To address the challenge of runoff prediction in cold alpine regions with complex spatial distributions, this study proposes an integrated "Water-Soil-Hseat" framework for runoff modeling. This framework incorporates key factors such as precipitation, glacier meltwater, soil spatial distribution, and temperature-induced melt processes, providing a more comprehensive understanding of runoff generation mechanisms. Precipitation and glacier meltwater serve as the primary hydrological variables, while soil spatial distribution acts as an impact factor, and temperature-induced melt processes drive the runoff. The model uses these factors to dynamically simulate hydrological behavior under different topographical conditions.

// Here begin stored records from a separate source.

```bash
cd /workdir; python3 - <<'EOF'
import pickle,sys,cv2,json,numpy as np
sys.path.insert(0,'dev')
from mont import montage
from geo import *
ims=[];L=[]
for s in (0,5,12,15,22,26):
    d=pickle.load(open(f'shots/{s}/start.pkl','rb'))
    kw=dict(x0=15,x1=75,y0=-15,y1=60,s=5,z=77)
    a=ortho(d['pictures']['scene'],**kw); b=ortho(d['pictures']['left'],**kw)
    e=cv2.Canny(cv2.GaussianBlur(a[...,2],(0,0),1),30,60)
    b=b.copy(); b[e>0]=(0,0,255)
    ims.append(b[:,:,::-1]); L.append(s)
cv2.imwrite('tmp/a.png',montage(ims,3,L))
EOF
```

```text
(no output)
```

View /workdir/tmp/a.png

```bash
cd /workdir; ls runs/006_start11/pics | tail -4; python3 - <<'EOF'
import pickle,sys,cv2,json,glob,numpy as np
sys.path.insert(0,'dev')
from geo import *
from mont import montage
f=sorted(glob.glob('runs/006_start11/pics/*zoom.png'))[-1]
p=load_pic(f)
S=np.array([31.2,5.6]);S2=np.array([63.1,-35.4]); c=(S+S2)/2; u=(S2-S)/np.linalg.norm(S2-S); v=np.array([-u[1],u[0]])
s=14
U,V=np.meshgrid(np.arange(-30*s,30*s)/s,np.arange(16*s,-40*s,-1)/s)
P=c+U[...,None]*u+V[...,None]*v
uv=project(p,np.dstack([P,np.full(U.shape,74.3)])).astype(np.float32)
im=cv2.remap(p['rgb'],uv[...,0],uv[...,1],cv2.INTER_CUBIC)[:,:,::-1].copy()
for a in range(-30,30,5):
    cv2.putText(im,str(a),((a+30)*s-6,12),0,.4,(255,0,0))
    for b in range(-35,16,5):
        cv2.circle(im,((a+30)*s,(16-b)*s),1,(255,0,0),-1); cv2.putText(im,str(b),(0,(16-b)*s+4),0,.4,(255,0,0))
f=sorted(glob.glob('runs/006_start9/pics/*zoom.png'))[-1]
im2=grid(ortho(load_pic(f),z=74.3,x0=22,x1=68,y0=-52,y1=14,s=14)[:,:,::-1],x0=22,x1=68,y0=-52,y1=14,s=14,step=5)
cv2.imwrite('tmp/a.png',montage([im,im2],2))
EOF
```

By combining a glacier module, a non-glacial area grid runoff generation model (GRGM), and an improved Transformer-based sequence model, the study develops a hybrid runoff prediction model-Glacier-GRGM-Transformer. The model is validated using daily runoff data from the Tailan River Basin from 2001 to 2020. The results show that the dynamic optimization of the Glacier-GRGM runoff generation model achieves a relative error of 6.79 % and a coefficient of determination of 0.97, indicating that the model effectively simulates the runoff generation process of the watershed. The Glacier-GRGM-Transformer runoff prediction model demonstrates strong predictive capability in short-term forecasts, particularly within the first 4 days, with NSE values consistently exceeding 0.7. For forecast periods longer than 2-3 days, the model still provides reasonable forecasts, though with some decrease in accuracy, demonstrating its adaptability over longer timescales. Compared to the SRM and GRU-Transformer models, the Glacier-GRGM-Transformer model outperforms in both prediction accuracy and stability, further validating the adaptability and effectiveness of the "Water-Soil-Heat" framework in complex environments. This study not only effectively captures the spatial heterogeneity of runoff mechanisms but also enhances the model's ability to simulate and predict mixed runoff in complex environments by integrating both glacier and non-glacier hydrological modules. The research provides important scientific insights for hydrological simulation and forecasting in cold alpine regions.